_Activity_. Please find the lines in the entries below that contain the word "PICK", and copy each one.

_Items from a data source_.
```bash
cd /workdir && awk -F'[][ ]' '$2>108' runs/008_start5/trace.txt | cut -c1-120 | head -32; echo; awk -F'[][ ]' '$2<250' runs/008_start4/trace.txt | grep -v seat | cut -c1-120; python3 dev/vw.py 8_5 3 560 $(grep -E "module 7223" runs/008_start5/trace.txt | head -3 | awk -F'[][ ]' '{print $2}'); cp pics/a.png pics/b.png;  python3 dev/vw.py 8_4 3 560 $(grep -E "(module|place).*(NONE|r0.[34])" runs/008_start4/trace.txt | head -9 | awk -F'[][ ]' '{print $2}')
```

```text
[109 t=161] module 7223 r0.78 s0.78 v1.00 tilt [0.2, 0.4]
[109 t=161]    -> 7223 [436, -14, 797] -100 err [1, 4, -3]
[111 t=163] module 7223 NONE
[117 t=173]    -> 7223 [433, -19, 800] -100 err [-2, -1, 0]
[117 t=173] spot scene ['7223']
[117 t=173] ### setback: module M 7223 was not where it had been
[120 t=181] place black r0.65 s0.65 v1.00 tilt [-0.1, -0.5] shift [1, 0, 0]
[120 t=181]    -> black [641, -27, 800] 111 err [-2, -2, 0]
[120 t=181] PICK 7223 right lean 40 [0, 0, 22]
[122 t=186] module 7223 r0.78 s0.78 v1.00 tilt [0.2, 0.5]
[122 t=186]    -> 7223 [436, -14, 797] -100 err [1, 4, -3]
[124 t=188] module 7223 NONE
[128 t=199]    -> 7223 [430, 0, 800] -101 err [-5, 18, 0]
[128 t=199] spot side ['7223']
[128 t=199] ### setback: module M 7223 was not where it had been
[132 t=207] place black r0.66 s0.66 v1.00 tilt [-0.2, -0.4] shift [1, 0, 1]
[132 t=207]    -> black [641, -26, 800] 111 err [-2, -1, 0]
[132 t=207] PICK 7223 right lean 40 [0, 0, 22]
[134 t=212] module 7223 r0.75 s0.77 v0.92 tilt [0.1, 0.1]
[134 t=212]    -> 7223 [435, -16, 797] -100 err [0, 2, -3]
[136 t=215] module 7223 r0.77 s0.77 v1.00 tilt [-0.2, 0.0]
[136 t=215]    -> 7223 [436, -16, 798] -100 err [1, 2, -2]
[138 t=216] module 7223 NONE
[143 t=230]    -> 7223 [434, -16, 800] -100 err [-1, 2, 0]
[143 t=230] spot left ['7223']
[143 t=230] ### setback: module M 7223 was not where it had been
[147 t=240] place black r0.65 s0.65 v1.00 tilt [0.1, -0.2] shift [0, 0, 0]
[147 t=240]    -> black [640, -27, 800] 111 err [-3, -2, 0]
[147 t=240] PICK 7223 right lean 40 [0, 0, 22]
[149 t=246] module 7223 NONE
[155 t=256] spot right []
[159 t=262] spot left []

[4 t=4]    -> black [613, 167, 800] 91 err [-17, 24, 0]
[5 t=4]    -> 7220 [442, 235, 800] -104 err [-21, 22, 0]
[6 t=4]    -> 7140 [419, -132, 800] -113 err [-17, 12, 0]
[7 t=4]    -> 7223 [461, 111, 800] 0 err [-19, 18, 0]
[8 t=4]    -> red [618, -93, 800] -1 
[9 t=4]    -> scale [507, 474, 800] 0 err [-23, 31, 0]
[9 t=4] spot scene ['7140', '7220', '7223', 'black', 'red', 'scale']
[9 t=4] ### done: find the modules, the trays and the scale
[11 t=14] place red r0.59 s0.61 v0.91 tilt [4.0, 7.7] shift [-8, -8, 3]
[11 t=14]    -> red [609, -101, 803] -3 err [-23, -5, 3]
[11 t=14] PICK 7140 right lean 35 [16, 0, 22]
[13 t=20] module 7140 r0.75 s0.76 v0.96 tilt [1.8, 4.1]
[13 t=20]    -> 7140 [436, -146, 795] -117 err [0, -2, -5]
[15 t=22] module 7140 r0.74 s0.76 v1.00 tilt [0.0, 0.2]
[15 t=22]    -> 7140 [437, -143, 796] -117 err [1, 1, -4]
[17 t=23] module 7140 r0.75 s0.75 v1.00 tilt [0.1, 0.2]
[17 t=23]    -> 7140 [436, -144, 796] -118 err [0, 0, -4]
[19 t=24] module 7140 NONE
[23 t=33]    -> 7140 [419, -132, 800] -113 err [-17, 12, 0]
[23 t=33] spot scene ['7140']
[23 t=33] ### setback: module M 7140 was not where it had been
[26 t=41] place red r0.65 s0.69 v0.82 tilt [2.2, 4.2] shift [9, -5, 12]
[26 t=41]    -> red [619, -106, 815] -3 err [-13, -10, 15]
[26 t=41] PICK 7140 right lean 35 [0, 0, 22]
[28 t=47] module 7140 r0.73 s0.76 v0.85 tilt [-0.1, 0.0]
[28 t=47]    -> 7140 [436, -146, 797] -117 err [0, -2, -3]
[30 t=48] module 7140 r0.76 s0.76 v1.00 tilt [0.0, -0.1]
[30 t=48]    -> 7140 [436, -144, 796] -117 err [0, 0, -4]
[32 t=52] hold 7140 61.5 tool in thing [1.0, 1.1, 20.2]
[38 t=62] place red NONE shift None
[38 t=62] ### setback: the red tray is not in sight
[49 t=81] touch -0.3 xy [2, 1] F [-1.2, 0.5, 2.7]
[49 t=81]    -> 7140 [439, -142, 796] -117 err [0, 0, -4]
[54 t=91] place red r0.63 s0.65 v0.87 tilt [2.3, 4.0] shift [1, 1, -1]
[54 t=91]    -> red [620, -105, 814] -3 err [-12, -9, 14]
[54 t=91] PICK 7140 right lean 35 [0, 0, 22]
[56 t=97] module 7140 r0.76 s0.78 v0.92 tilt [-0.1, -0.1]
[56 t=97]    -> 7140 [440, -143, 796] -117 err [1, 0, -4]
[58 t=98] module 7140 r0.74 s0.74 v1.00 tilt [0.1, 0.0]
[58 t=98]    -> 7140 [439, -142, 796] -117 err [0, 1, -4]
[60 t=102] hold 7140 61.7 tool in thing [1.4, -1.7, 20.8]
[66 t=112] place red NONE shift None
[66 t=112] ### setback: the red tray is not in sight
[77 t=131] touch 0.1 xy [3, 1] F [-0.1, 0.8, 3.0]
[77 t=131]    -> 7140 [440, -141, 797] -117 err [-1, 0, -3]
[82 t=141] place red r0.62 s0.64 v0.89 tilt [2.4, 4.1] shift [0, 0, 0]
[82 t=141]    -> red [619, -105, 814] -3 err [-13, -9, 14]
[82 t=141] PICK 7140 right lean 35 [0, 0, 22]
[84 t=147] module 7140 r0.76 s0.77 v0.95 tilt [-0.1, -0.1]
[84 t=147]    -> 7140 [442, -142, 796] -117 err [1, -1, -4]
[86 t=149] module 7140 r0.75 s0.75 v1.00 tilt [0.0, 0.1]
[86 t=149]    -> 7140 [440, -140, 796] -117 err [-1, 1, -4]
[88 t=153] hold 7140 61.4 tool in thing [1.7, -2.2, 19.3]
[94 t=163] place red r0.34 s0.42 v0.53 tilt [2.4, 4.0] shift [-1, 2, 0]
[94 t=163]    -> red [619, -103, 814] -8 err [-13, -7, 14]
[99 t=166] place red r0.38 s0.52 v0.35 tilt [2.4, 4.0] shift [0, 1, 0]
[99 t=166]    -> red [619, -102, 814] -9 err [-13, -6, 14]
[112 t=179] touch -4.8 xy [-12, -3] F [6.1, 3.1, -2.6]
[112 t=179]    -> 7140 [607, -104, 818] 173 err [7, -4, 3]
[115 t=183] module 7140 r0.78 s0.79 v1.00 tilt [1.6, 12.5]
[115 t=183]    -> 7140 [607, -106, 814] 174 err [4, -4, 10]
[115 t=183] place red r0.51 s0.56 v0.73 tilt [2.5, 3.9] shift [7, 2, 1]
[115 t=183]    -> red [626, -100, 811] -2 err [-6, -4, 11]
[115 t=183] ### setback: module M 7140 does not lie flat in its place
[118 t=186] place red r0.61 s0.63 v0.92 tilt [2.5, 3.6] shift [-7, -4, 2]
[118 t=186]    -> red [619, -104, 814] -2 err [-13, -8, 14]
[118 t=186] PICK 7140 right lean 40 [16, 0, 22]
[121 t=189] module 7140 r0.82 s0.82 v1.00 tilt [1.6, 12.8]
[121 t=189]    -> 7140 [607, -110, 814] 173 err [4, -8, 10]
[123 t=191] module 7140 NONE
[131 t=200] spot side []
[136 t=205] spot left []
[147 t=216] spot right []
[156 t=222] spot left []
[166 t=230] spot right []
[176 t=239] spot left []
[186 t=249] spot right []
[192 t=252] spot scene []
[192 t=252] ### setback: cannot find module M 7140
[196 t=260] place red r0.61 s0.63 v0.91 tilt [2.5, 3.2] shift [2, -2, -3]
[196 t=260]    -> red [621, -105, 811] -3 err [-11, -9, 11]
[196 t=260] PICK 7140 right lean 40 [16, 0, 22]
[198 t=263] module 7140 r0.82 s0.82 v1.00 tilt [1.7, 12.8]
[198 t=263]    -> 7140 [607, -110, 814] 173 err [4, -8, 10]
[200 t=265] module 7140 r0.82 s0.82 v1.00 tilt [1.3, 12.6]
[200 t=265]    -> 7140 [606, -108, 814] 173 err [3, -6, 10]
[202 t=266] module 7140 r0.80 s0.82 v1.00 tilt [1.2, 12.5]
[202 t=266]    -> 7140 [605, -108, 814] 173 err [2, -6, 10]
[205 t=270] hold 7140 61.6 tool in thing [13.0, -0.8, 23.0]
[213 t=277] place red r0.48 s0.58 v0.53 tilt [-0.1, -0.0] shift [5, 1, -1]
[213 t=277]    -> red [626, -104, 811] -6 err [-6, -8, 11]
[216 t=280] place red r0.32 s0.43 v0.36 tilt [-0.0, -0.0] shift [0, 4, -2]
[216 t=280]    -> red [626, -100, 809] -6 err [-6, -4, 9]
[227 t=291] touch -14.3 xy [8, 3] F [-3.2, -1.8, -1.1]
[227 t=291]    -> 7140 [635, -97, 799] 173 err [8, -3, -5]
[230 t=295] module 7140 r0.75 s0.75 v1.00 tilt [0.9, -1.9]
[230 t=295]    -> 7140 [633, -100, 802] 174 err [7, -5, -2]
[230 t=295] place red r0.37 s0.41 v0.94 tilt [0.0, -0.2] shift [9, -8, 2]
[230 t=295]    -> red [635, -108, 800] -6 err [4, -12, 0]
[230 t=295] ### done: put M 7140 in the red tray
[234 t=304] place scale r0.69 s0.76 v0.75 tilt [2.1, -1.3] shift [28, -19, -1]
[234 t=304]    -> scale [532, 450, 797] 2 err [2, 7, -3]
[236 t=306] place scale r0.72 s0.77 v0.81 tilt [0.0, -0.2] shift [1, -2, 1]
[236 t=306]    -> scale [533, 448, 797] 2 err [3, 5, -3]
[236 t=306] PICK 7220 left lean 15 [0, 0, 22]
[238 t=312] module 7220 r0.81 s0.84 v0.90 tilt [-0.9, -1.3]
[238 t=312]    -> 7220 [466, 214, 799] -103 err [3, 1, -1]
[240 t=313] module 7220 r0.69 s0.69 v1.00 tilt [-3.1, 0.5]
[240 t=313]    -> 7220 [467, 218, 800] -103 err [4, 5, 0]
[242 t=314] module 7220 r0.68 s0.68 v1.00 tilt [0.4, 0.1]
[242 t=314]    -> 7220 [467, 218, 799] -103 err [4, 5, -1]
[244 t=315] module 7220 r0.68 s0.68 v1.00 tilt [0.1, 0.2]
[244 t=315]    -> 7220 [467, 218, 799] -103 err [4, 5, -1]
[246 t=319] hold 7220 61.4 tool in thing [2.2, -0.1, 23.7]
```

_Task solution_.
[120 t=181] PICK 7223 right lean 40 [0, 0, 22]
[132 t=207] PICK 7223 right lean 40 [0, 0, 22]
[147 t=240] PICK 7223 right lean 40 [0, 0, 22]
[11 t=14] PICK 7140 right lean 35 [16, 0, 22]
[26 t=41] PICK 7140 right lean 35 [0, 0, 22]
[54 t=91] PICK 7140 right lean 35 [0, 0, 22]
[82 t=141] PICK 7140 right lean 35 [0, 0, 22]
[118 t=186] PICK 7140 right lean 40 [16, 0, 22]
[196 t=260] PICK 7140 right lean 40 [16, 0, 22]
[236 t=306] PICK 7220 left lean 15 [0, 0, 22]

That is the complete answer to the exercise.